While spending much of his time in New York, he died in 1935 in Chattanooga after becoming ill at a restaurant in a still-standing building across Georgia Avenue from the Hamilton County Courthouse.


But before he arrived in Chattanooga, the Cincinnati native spent some of his early years in Knoxville after the Civil War learning the newspaper trade.


It was due to that connection that he was honored this week in Knoxville with the unveiling of a plaque in Market Square near the former location of the Knoxville paper that employed him. It had come about through the efforts of the East Tennessee Chapter of the Society of Professional Journalists.


Since I still also contribute on a freelance basis to a publication in Knoxville connected to the News Sentinel, I attended and covered the unveiling of the plaque at the nice ceremony.


Knoxville Mayor Indya Kincannon spoke at the event, and she said she did not know until later in her life that Mr. Ochs had connections to Knoxville.


“I am a longtime reader of the New York Times,” she said. “It’s an amazing newspaper and I had no idea at the time that the person who took that newspaper from sort of a small-town edition with many competitors to the paper of record for now for the world was a homegrown talent from right here in Knoxville, Tn.”

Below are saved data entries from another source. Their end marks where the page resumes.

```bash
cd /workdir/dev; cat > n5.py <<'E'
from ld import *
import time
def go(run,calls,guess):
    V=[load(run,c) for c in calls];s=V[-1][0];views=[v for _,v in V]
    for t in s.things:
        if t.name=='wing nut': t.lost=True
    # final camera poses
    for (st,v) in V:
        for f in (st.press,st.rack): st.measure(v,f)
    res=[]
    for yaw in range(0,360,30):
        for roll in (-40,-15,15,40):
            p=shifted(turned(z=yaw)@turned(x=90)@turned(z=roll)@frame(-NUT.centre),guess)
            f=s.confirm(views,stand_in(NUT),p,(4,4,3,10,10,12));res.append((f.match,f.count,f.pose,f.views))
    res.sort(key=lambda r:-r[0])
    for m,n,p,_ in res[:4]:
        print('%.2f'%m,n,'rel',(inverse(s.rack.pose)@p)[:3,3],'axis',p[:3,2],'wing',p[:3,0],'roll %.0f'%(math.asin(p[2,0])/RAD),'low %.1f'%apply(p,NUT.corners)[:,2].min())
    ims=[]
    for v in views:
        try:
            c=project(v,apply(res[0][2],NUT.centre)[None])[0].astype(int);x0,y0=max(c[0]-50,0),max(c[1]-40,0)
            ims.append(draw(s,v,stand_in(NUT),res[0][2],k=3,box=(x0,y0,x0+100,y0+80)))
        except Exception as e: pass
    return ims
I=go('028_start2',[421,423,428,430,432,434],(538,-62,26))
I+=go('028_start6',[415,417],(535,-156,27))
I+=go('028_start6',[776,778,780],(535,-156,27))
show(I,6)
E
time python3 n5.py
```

While some have scrutinized Mr. Ochs and his family’s support of Confederate memorial causes years ago and the time in which he lived, he has been praised by observers for bringing objectivity to readers other than on the editorial pages or opinion columns. He also was known for bringing more feature-like offerings to newspaper readers.


Mayor Kincannon also called the dedication an homage to the importance of journalism in a democracy.


“Not all heroes wear capes, and I sometimes have my hard times with journalists, but you hold me accountable, and you hold the city of Knoxville accountable, and you keep the city of Knoxville informed,” she said.


The same could likely be said for Mr. Ochs’ positive journalistic influence on the city of Chattanooga as well.


And by the way, two of his great-grandchildren - career New York Times executive Michael Golden and noted author Arthur Golden - attended Baylor. And other Ochs relatives have attended Girls Preparatory School. Whether any of them followed Friday night’s game “without fear or favor,” I am not sure!